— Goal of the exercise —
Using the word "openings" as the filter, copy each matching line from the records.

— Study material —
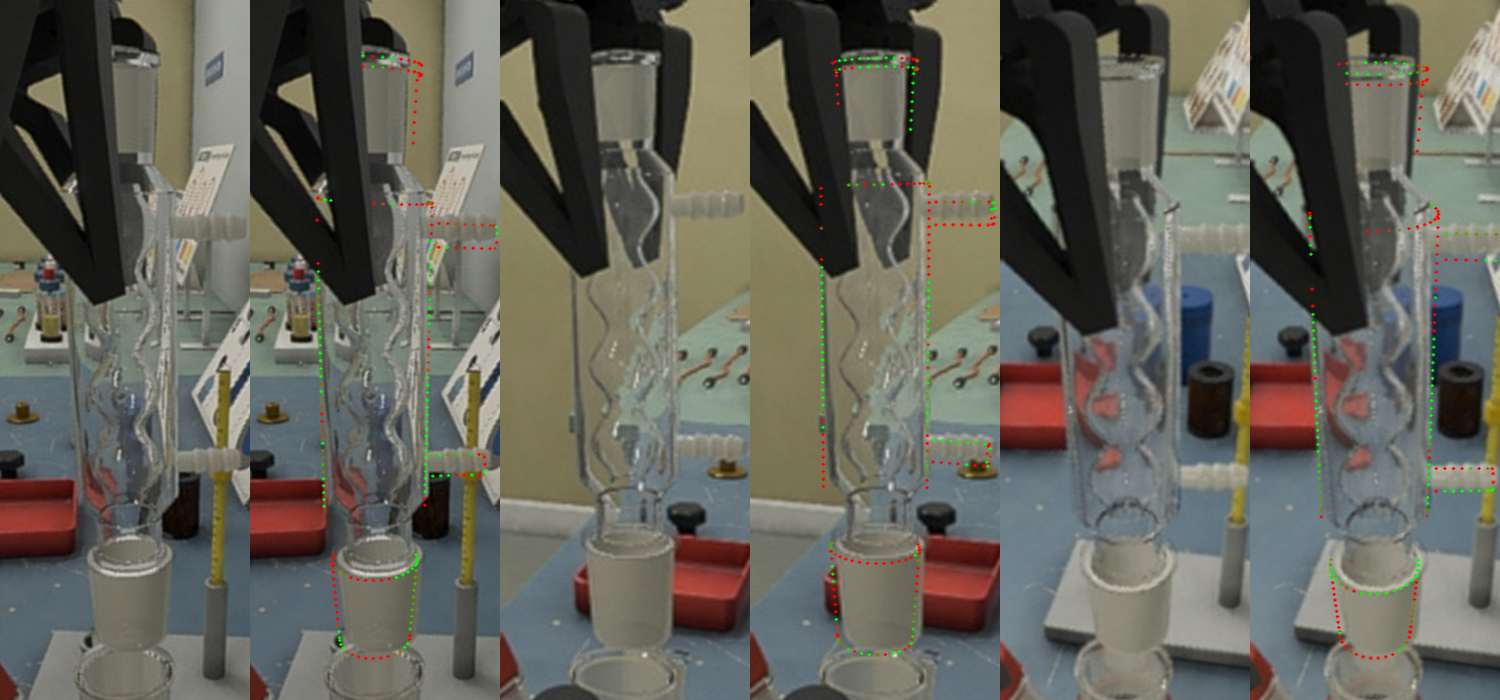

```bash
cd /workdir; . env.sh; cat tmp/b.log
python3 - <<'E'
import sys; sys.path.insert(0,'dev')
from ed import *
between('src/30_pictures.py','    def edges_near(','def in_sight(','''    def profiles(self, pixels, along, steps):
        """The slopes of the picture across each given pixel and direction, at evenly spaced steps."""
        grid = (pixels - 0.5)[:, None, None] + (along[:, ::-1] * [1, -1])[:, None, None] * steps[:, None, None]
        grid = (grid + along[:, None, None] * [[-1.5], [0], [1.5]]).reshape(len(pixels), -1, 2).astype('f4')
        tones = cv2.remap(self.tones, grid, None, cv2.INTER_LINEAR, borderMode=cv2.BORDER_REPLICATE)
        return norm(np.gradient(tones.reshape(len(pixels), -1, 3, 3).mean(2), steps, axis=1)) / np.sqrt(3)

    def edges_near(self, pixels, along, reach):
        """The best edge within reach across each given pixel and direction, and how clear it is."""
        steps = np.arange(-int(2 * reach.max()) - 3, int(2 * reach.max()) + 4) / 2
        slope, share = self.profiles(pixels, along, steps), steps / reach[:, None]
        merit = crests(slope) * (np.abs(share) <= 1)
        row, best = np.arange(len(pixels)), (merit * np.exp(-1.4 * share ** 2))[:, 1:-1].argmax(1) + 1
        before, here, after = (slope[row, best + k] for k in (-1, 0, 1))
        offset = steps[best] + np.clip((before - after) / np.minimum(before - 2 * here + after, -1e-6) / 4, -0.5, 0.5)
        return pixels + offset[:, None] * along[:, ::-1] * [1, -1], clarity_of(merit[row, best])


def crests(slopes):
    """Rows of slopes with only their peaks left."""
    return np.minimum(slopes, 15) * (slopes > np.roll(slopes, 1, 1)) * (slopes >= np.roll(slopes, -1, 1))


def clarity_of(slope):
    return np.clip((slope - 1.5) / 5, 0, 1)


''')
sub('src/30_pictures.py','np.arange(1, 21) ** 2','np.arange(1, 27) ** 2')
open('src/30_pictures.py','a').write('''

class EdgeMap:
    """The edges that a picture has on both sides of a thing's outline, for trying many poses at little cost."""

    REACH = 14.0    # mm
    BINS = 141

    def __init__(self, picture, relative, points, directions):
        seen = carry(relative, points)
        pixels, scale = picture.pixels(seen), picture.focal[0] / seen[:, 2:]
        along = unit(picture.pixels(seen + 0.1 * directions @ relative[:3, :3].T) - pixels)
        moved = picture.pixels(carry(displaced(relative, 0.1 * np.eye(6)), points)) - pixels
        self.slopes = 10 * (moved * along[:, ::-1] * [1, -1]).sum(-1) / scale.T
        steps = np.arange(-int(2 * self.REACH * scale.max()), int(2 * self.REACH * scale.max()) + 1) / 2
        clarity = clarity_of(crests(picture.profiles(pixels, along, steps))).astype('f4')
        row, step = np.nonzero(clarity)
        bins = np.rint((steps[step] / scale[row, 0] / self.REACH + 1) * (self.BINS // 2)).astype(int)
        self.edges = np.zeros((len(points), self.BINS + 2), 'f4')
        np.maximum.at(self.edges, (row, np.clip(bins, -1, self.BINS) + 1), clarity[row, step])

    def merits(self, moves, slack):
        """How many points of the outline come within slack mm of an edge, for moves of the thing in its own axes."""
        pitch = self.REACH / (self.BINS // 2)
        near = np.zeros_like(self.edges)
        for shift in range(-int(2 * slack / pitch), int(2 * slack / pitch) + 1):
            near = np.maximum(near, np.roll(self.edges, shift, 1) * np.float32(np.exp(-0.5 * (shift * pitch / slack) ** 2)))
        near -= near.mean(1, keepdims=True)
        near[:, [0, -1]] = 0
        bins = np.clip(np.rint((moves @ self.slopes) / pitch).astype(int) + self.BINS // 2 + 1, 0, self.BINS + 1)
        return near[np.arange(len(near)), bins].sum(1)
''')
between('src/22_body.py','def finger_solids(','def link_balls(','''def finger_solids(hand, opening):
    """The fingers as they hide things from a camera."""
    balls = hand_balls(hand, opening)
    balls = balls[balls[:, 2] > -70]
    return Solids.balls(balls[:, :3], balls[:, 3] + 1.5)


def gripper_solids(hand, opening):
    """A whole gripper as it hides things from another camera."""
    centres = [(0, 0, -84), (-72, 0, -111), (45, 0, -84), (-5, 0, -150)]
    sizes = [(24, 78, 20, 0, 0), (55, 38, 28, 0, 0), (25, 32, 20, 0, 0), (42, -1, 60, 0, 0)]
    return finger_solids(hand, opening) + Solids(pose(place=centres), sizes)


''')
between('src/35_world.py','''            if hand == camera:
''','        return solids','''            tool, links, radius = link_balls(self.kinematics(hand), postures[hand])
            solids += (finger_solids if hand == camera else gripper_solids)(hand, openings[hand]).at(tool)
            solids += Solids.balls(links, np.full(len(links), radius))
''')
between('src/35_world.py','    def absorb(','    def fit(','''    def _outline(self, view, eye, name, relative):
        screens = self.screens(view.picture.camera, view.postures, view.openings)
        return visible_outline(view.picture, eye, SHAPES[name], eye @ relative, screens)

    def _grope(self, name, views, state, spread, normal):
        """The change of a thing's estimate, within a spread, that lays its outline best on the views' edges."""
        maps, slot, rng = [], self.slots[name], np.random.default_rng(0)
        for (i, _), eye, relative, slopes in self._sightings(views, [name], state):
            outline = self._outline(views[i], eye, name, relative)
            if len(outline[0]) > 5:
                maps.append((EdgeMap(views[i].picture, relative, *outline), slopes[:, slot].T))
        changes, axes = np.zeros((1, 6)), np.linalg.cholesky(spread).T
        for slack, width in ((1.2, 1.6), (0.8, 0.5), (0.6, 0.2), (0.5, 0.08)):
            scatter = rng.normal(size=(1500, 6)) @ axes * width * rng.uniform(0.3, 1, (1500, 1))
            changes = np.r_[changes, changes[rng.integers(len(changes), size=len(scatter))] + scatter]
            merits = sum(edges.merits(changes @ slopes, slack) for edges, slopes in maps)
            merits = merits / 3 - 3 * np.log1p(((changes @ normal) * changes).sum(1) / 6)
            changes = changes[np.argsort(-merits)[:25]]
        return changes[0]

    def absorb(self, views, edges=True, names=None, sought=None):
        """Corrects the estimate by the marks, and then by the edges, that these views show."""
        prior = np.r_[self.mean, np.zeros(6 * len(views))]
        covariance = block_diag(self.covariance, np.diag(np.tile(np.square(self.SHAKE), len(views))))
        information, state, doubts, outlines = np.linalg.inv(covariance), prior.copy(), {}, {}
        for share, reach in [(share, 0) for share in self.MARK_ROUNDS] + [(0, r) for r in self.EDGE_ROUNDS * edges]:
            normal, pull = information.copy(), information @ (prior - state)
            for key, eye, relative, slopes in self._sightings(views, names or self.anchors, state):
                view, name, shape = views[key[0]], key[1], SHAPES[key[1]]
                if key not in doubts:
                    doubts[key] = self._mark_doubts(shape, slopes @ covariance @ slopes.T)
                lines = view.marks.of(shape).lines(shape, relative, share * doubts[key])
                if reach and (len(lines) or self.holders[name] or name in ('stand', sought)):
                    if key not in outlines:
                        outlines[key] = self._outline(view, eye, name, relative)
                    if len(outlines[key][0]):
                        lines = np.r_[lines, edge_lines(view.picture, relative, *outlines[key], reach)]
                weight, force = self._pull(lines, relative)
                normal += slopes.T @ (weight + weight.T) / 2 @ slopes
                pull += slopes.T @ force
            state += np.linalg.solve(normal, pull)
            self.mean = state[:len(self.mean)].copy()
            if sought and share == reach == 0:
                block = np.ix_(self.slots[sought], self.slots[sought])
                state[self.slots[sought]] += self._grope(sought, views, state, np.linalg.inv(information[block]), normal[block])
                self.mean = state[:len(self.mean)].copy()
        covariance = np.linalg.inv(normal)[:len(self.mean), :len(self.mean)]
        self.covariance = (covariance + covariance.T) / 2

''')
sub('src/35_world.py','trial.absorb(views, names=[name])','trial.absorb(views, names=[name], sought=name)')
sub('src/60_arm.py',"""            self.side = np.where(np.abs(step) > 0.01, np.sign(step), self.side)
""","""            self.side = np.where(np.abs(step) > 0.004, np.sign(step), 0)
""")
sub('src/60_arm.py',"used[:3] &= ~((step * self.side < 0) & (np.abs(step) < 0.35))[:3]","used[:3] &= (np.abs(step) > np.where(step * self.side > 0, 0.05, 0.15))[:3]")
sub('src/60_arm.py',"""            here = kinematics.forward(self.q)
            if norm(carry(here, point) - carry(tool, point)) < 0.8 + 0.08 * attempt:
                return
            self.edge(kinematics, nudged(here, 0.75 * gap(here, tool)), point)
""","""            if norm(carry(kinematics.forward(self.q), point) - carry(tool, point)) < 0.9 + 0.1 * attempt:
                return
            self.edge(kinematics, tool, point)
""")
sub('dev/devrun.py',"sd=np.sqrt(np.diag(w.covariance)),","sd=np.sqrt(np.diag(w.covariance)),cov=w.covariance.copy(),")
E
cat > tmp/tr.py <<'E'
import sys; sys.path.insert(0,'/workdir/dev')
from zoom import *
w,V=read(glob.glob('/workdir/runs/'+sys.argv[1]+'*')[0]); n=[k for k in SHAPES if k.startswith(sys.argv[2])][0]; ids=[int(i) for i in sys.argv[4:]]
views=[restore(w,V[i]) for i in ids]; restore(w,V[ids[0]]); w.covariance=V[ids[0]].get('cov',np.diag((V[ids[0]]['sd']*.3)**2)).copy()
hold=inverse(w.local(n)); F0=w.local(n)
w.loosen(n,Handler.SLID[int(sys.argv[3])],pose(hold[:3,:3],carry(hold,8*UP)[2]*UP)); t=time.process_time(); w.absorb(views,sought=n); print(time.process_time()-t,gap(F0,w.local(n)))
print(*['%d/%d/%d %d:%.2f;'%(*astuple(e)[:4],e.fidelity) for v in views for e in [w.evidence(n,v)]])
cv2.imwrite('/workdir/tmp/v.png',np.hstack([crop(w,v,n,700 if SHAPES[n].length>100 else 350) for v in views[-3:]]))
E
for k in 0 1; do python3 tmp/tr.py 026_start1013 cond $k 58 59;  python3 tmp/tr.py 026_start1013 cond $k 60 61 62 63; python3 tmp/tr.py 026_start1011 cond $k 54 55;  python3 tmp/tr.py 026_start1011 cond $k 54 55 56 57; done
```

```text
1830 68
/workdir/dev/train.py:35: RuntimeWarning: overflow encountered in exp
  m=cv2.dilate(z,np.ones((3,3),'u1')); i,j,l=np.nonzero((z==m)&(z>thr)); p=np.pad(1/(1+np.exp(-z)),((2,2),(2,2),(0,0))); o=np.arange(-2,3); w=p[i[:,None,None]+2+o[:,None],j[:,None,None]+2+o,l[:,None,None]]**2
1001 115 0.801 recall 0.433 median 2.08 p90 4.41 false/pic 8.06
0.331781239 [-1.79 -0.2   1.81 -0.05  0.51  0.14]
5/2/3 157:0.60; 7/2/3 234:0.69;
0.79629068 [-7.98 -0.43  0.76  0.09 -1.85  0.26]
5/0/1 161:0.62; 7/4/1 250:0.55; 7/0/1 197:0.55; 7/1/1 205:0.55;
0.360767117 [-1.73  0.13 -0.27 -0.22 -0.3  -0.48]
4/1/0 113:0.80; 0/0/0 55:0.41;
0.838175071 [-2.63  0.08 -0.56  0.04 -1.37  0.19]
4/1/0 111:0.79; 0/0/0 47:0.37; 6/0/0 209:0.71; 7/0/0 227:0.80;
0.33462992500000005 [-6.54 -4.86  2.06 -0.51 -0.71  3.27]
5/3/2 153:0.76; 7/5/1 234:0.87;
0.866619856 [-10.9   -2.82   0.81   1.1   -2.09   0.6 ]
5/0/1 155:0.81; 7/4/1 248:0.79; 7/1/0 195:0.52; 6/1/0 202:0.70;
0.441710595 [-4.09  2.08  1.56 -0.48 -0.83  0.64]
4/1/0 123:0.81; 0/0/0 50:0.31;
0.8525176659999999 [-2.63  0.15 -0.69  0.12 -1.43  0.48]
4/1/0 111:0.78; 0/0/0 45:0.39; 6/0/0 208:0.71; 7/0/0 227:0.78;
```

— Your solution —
            solids += (finger_solids if hand == camera else gripper_solids)(hand, openings[hand]).at(tool)
        screens = self.screens(view.picture.camera, view.postures, view.openings)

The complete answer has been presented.